徐小乐对于明天的工作安排并没有任何意义,反正只要罗云在,干活的肯定是他。
听说锦衣卫为了让自己儿子长得高大,能够入宫当大汉将军——给皇帝打仪仗的人样子,都喜欢娶身材高大的女子。几代人下来,子孙非但个子高,力气也大。苏州千户所的千户老爷就曾看上过佟晚晴,谁知佟晚晴太过刚烈,谁敢来说媒就打谁,这才作罢。
徐小乐赶了蚊子,上床放下蚊帐,顿时觉得有些气闷。他深深换了口气,只觉得一丝淡淡的幽香沁入肺里,正是嫂子不施粉黛的天然体香。徐小乐不禁想起前两年还能嫂子一起睡的光阴,对于“束发”不免生出一股怨念。嫂子说,束发之后就是男人,不能再跟她睡一起了。
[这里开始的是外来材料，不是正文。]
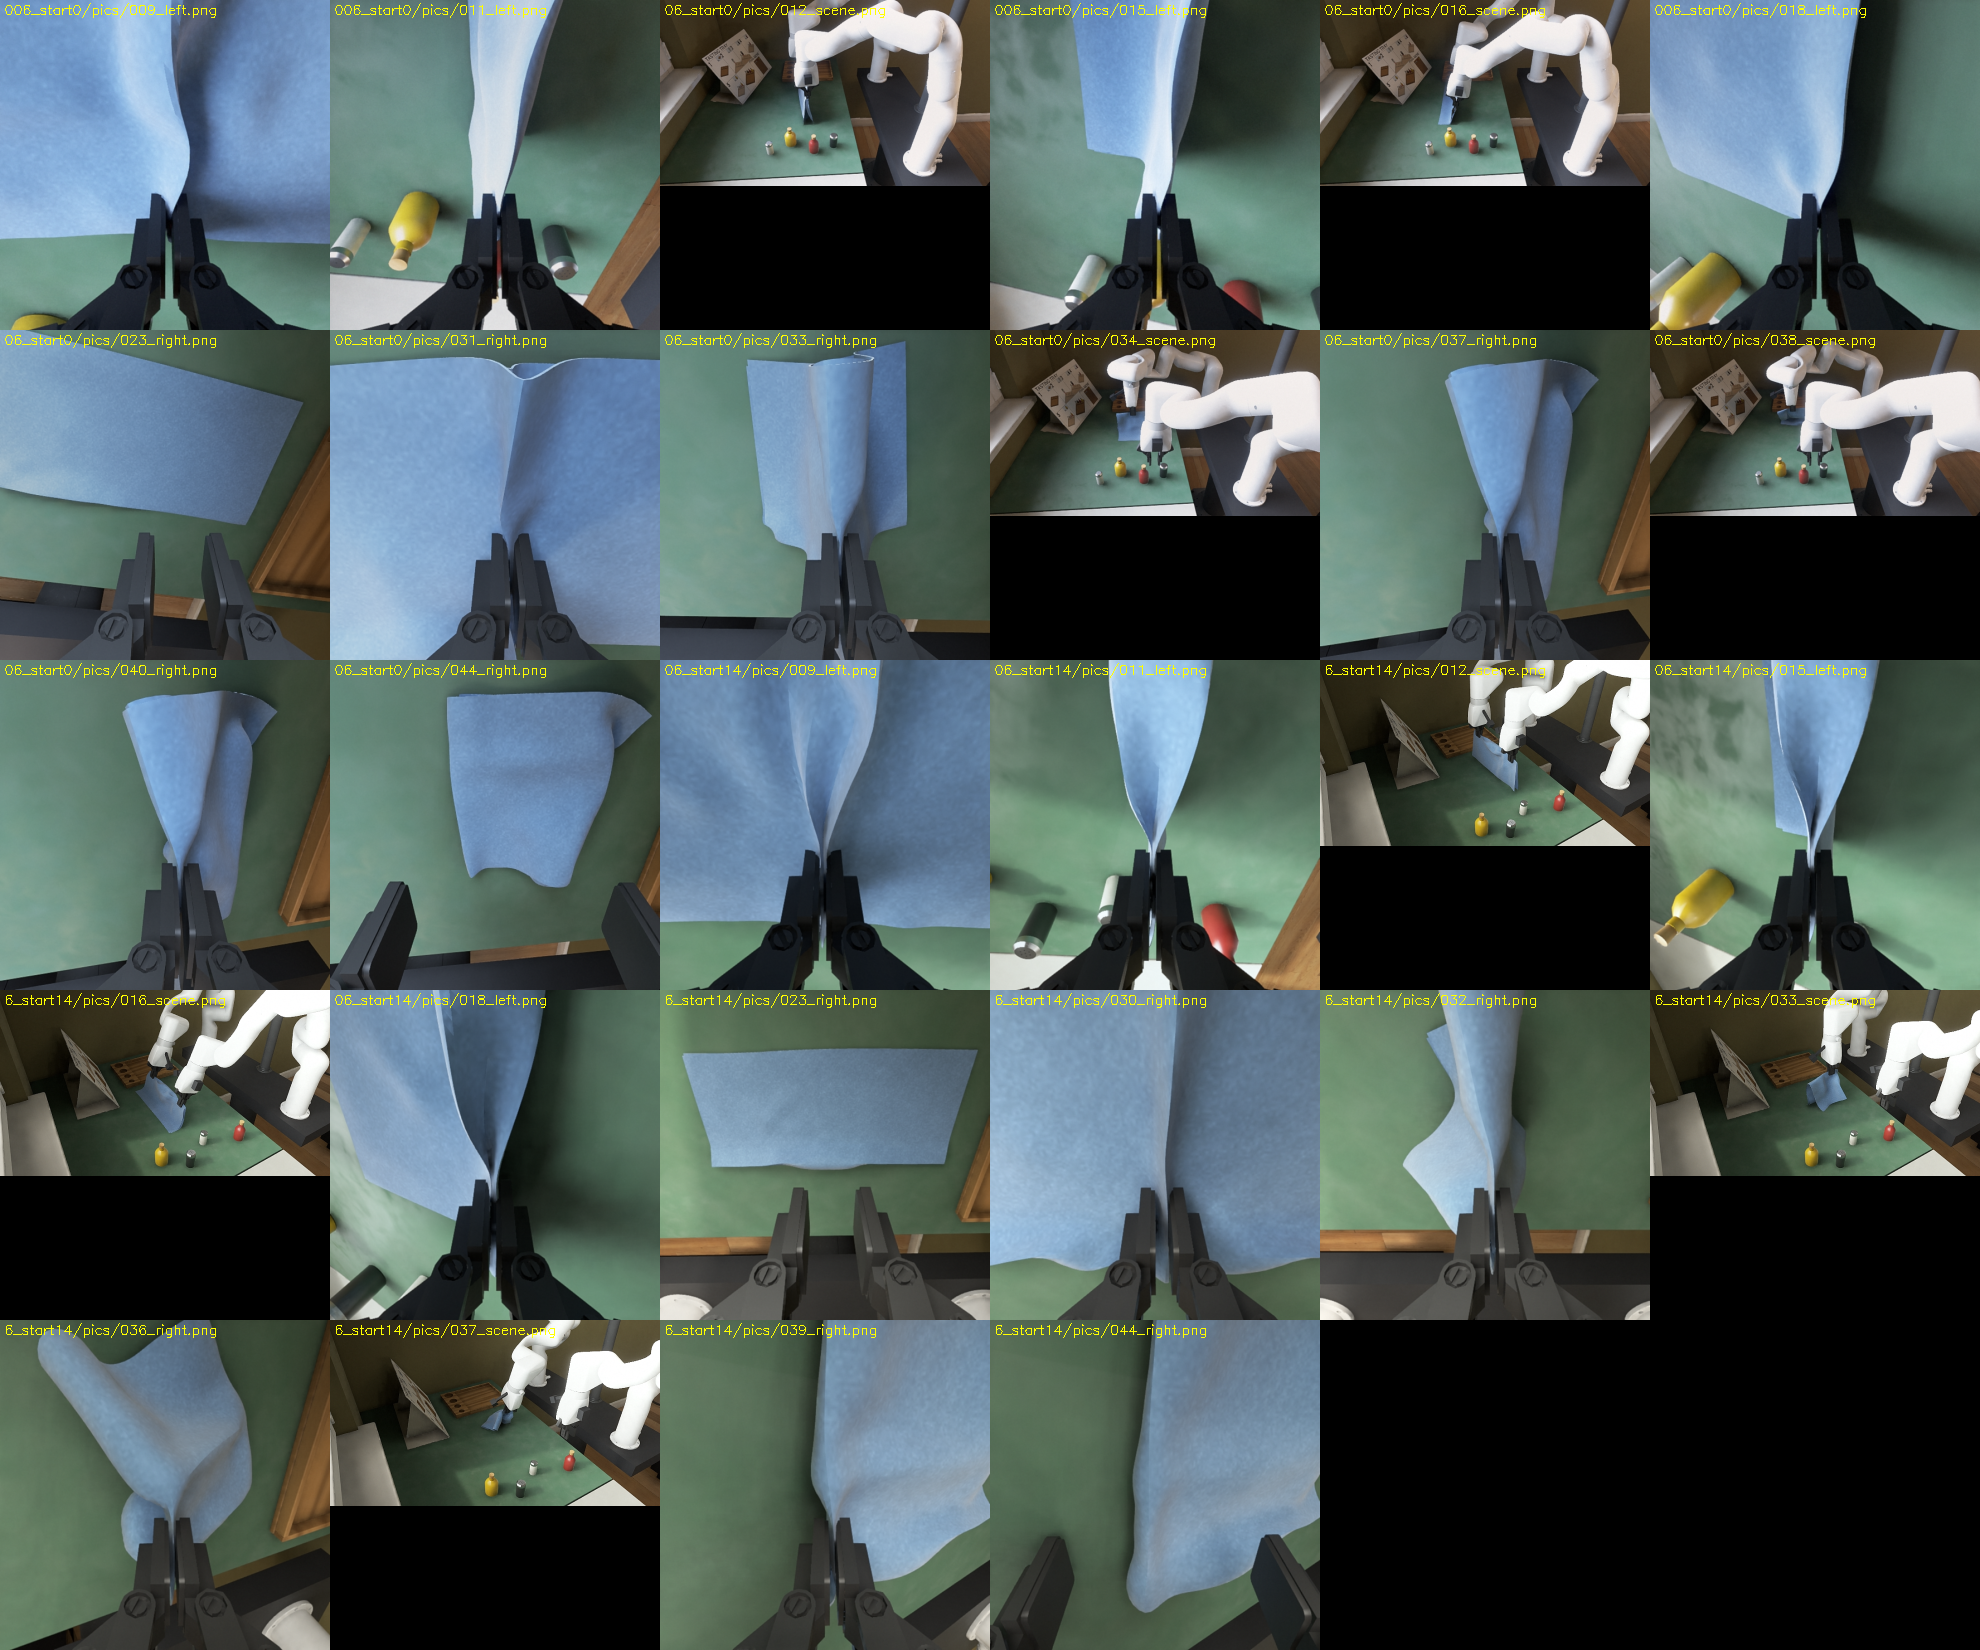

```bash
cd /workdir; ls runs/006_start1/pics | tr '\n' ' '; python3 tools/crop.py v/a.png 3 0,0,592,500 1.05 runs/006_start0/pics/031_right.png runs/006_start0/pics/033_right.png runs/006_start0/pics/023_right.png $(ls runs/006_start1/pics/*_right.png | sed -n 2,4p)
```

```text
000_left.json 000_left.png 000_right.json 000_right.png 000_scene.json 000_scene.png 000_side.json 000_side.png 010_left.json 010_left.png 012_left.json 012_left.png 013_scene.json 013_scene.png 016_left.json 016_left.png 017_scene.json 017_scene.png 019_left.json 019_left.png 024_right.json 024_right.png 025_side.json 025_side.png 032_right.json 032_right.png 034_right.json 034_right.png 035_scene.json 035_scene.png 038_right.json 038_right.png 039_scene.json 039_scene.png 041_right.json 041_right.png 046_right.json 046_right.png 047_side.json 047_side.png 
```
徐小乐跑了大半天,借着香气助眠,很快便昏沉沉睡去。他本来睡得很死,浑然不知道做梦是什么滋味。今夜却做起了梦来,乃是一个阳光明媚的午后,他又走到了棚屋后面,找到了那条天造地设的裂缝。从一旁的窗户里传来水声,正是嫂嫂在沐浴。
徐小乐凑了上去,这回嫂嫂没有发现……
猛然间地动山摇,徐小乐慌张失措:难道我偷看嫂嫂沐浴,竟然引来了天地之怒么!
“小乐,醒醒,小乐!”
徐小乐睁开眼睛,看到罗云那张大饼似的面孔。
“你今天真丑!”徐小乐觉得阳光刺眼,弯曲手臂遮住了双眼。
罗云听得莫名其妙,道:“晚晴姐叫咱们干活呢。”
徐小乐老大不乐意地翻了个身:“我得养精蓄锐,等会好起来读书,有什么活你就帮我干了吧。”
“哦……啊?你要读书?”罗云吓得退开三步,怀疑徐小乐是不是被什么不干净的东西夺了舍。徐小乐只管脸朝墙壁,回想起梦里的香艳滋味,不肯理罗云。
罗云信以为真,出去跟佟晚晴说徐小乐要读书云云,在床上养精神。佟晚晴又不傻,当然清楚小叔子的秉性,蹬蹬蹬就往楼上跑,亲自叫徐小乐下去帮忙。
徐小乐在床上听到外面木头地板上的脚步声,知道嫂子上来了就没那么好说话了。他连忙扯过衣服一个滚身,赤脚站在地上,环顾屋中,好不容易找到一本《论语》,装模作样大声朗读起来。
佟晚晴正好走到门口,听到里面的读书声,颇为诧异:这小滑头今天是吃错了什么药?竟然真的在读书!她想了想,又觉得不对:怎么会突然读起“子曰”来了?徐小乐家是世代医户,只要能背几本医家经典,就能去县医署或是惠民药局谋个铁饭碗,难道还去跟读那些儒生一起考进士?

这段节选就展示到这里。